2) There are legit reasons for Noah to want to play. First, he is a competitor who doesn’t like sitting. Second, the Bulls’ defense is elite when he plays (allowing 95.5 points per 100 possessions) and the Bulls outscore opponents by 1.3 per 100 when he plays. Finally, Noah is in the final year of his contract and scoring just 3.1 points per game is not going to help him earn more cash in the next deal.
3) Barring injury to another big, don’t expect a change.
You can’t make this stuff up.
After being cut by the Spurs during training camp, Jimmer Fredette decided to stay stateside and play in the D-League, looking for a way back into and another chance in the NBA (the banged up Pelicans picked him up for four games but released him again). Fredette put up impressive numbers in his debut with the Westchester Knicks (the New York Knicks affiliate), scoring 37 points on 12-of-17 shooting, hitting a couple of threes and getting to the line a dozen times.
All while boxer Floyd Mayweather looked on from courtside (Mayweather was there to see buddy Jordan Crawford).
If Fredette keeps putting up numbers, maybe he gets a call up. But nothing is seriously going to change for Fredette unless his defense improves markedly — that has always been the big problem, and not always one exploited the same way in the D-League. He is on the low end of the athleticism scale for the NBA (not college) and that has led teams to just target him when he comes in games. There is no mercy in the NBA, and Fredette has been the gazelle outside the herd that becomes the clear target.

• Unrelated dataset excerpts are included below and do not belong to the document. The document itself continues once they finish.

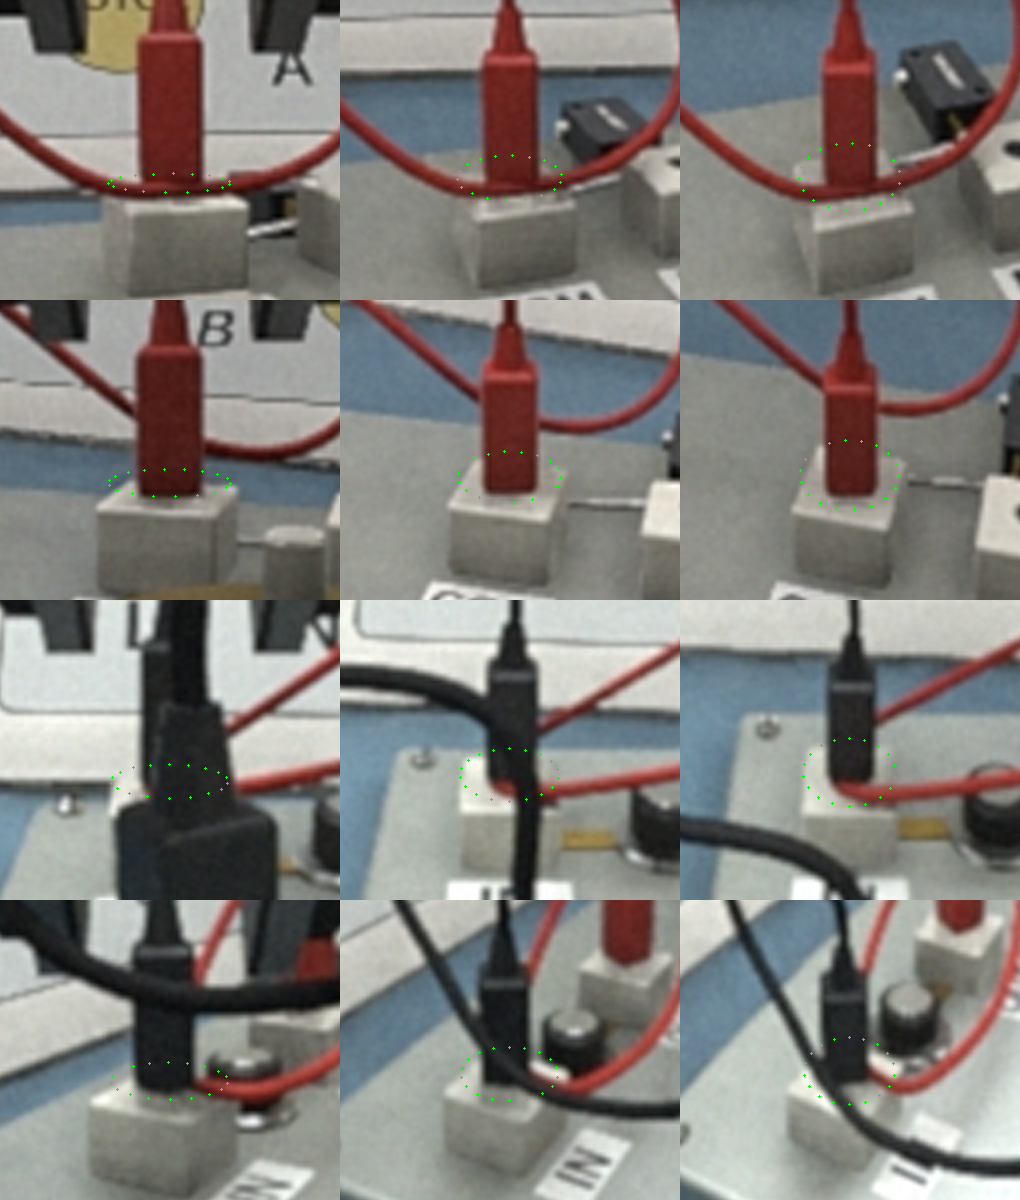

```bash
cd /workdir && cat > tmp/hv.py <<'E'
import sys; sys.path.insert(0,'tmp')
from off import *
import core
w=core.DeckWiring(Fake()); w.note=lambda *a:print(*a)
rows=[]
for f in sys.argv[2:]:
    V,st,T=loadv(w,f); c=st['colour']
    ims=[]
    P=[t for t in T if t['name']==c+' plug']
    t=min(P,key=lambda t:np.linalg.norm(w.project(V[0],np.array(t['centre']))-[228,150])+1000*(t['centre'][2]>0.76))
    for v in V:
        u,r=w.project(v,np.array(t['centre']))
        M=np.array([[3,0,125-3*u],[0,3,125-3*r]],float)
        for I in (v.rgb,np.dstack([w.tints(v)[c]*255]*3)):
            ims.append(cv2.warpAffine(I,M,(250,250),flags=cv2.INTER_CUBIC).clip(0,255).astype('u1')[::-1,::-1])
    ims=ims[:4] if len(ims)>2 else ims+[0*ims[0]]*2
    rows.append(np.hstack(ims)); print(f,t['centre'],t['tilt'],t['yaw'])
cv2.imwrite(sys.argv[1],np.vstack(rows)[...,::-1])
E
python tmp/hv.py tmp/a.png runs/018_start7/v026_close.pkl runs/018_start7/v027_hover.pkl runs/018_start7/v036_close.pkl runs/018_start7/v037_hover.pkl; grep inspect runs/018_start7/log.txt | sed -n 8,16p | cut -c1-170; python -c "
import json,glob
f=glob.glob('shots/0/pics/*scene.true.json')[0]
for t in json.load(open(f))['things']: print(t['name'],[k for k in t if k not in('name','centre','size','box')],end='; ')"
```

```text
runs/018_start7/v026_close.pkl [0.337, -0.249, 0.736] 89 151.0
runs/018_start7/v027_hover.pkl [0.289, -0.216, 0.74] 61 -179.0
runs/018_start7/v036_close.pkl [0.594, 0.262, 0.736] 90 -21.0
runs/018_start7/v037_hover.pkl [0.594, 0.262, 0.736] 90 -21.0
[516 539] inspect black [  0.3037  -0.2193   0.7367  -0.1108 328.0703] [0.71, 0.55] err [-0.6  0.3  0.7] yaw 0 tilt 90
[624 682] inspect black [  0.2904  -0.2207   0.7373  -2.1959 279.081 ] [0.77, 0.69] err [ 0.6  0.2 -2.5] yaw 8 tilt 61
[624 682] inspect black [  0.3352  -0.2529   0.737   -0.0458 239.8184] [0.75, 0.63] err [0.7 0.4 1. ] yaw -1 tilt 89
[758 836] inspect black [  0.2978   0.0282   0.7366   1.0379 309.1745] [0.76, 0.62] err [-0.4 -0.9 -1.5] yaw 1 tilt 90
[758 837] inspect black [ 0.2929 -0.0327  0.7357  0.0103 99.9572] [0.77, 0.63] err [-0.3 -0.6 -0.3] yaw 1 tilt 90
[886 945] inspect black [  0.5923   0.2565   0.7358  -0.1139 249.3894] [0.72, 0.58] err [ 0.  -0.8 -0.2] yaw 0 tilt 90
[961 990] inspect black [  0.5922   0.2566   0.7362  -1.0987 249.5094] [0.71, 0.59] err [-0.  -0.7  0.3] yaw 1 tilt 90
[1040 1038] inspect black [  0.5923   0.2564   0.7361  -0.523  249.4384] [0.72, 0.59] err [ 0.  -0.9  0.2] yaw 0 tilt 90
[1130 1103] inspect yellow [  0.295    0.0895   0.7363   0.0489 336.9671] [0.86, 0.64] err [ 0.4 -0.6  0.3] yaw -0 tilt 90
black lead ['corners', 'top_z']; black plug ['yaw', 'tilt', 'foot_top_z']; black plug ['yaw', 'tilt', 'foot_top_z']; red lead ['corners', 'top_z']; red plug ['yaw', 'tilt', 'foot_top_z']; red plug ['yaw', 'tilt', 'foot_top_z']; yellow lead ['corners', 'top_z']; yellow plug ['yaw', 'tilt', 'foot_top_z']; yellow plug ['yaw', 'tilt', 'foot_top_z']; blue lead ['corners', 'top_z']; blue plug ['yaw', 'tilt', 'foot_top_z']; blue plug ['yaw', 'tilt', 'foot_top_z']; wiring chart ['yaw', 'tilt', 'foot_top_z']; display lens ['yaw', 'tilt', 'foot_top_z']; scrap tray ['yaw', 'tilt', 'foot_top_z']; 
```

But he’s had a good D-League game, it’s a start on a road back.
The Pelicans have needed this.
There is not one simple reason the Pelicans stumbled out of the gate this season and might as well be booking late April tee times now (they will not recover and make the playoffs). It’s a combination of issues. But at the top of any list needs to be injuries, and specifically the injury to Tyreke Evans, who had his knee scoped back in training camp.
Evans will suit up for the Pelicans Tuesday. This had been rumored for a while, but Evans himself confirmed it on Instagram.
The Pelicans desperately need his shot creation. Anthony Davis is an unquestionable beast, but he’s not a guy you can just throw the rock to and watch him create for himself and others out on the wing. Jrue Holiday can’t really do that either. The Pelicans have looked better with Ish Smith at the point of late because he can create a little thanks to his quickness.
Evans is better at this than anyone else they have. Getting him back in the mix helps.
Norris Cole, who played fantastically for the Pelicans last season, also is expected to return to the rotation tonight.
With those two back and the team starting to find a groove, they can become respectable to dangerous. But I just can’t see them climbing out of the hole they are in and find a way into the playoffs.